Paulo Henriques Britto foi jovem, com a sede de todos, adolesceu. Depois, como de direito, endureceu.


Geração Paissandu

Vim, como todo mundo,
do quarto escuro da infância,
mundo de coisas e ânsias indecifráveis,
de só desejo e repulsa.
Cresci com a pressa de sempre.

Fui jovem, com a sede de todos,
em tempo de seco fascismo.
Por isso não tive pátria, só discos.
Amei, como todos pensam.
Troquei carícias cegas nos cinemas,
li todos os livros, acreditei
em quase tudo por ao menos um minuto,
provei do que pintou, adolesci.

Vi tudo que vi, entendi como pude.
Depois, como de direito,
endureci.

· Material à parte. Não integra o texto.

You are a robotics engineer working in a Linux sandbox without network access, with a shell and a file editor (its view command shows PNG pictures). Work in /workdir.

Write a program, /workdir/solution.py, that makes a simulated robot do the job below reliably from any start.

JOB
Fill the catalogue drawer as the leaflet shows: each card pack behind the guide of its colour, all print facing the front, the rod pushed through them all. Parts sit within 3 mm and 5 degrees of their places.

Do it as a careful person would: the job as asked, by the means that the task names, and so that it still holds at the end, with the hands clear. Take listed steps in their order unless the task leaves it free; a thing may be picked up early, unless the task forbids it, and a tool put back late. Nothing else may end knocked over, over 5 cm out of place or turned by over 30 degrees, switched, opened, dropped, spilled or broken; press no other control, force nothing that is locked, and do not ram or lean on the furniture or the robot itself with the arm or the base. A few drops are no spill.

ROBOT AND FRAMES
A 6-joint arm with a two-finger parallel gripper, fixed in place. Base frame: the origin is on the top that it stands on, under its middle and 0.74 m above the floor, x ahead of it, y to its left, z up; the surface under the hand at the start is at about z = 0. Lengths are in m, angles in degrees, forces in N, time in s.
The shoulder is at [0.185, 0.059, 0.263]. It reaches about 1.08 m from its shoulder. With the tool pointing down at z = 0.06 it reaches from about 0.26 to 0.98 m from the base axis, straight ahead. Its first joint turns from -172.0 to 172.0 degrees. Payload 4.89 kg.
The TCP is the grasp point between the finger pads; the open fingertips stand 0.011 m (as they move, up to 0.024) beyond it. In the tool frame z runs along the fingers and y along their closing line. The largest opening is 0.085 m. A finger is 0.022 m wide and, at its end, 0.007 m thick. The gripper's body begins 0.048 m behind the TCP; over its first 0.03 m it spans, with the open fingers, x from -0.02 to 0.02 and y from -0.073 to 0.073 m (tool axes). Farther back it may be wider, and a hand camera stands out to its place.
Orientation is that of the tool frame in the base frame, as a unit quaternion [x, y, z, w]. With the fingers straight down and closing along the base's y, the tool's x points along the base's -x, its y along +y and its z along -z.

Agora a minha boca
não arde tanto de sede.
As minhas mãos é que coçam -
vontade de destilar
depressa, antes que esfrie,
esse caldo morno da vida.

Paulo Henriques Britto
(1951)
https://pt.wikipedia.org/wiki/Paulo_Henriques_Britto





quarta-feira, maio 26, 2010

Em tom de acalanto, Paulo Henriques Britto constata, com uma ponta de orgulho, a cotidiana e mínima vitória. Mais uma noite a dois, um dia a menos.


Acalanto


Noite após noite, exaustos, lado a lado,
digerindo o dia, além das palavras
e aquém do sono, nos simplificamos,

despidos de projetos e passados,
fartos de voz e verticalidade,
contentes de ser só corpos na cama;

e o mais das vezes, antes do mergulho
na morte corriqueira e provisória
de uma dormida, nos satisfazemos

em constatar, com uma ponta de orgulho,
a cotidiana e mínima vitória:
mais uma noite a dois, um dia a menos.

E cada mundo apaga seus contornos
ao aconchego de um outro corpo morno.